For Robinson, looking at black alternative musicians as "good marketing" is cynical. "For most of our career we've been told our diversity was marketable," he says. "[But] put simply, we are not commodities. We are not the latest fashion to be sold off to masses like new shoes."

And the BLA/ALT Festival, he says, aims to clarify that faulty logic. "We want to support a festival that respects and understands that having PoC members means a different altogether approach to music," Robinson says. "There are bars you can't play, and festivals that won't have you. There will be different standards and treatments for different members. These, and so many more things, happen to bands every day. We just wanna put one tally in the column for the good guys.

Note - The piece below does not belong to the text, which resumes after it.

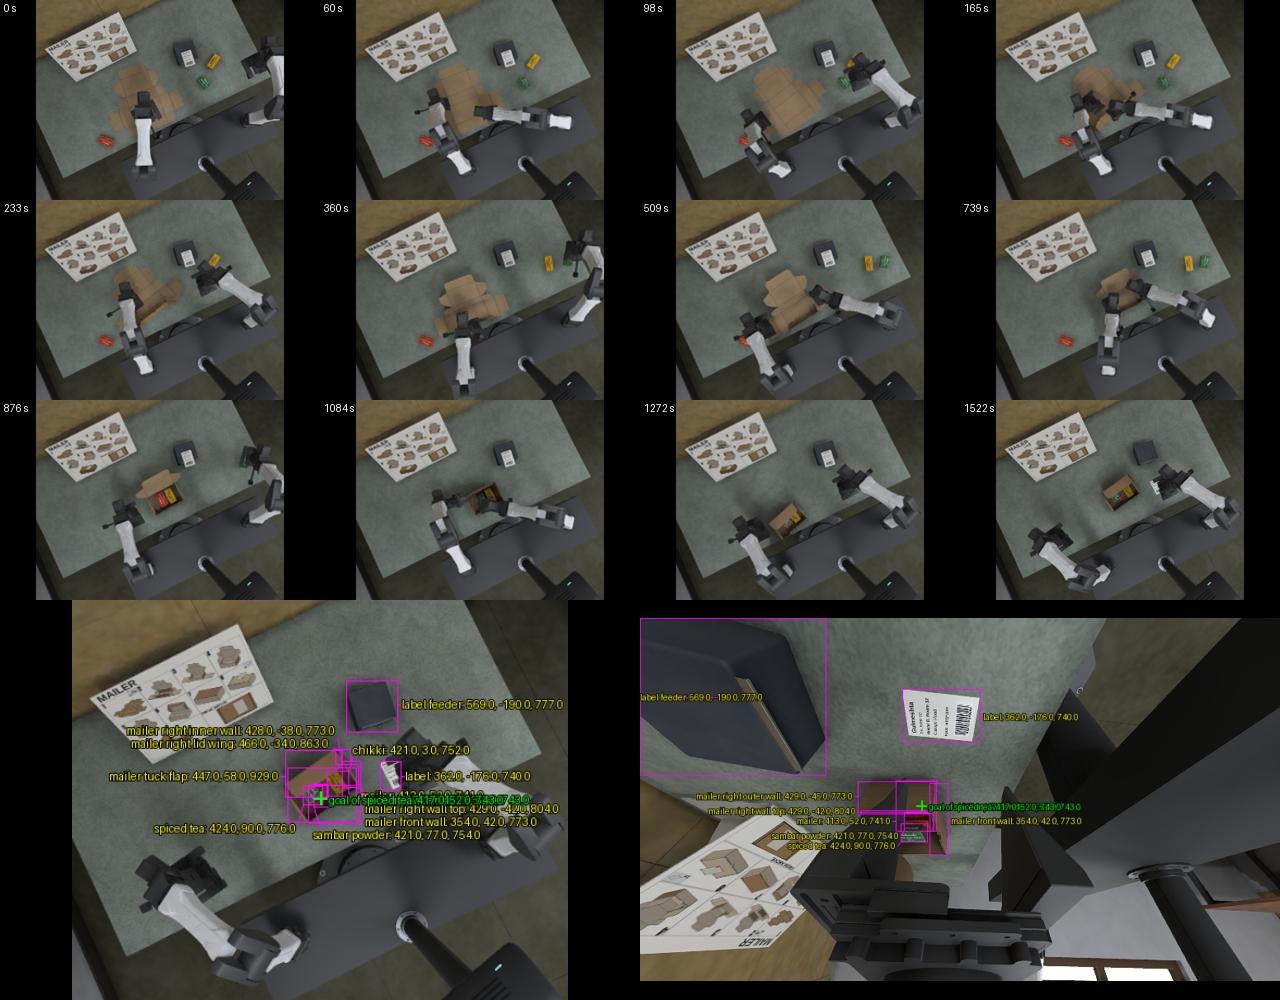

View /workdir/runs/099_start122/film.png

Boiling down to this: LeAnna [Eden, the organizer of BLA/ALT] is passionate and talented, so we believe in the vision.

"The hopes are that [BLA/ALT] starts a wave of festivals in itS like, as did Afropunk before it," Robinsons says. "To spread and multiply, allowing other musicians who simply don't have the money, resources, or connections to be a part of a festival. One that has the FUBU mentality with a slight difference: Instead of 'for us by us,' it's For All By Us."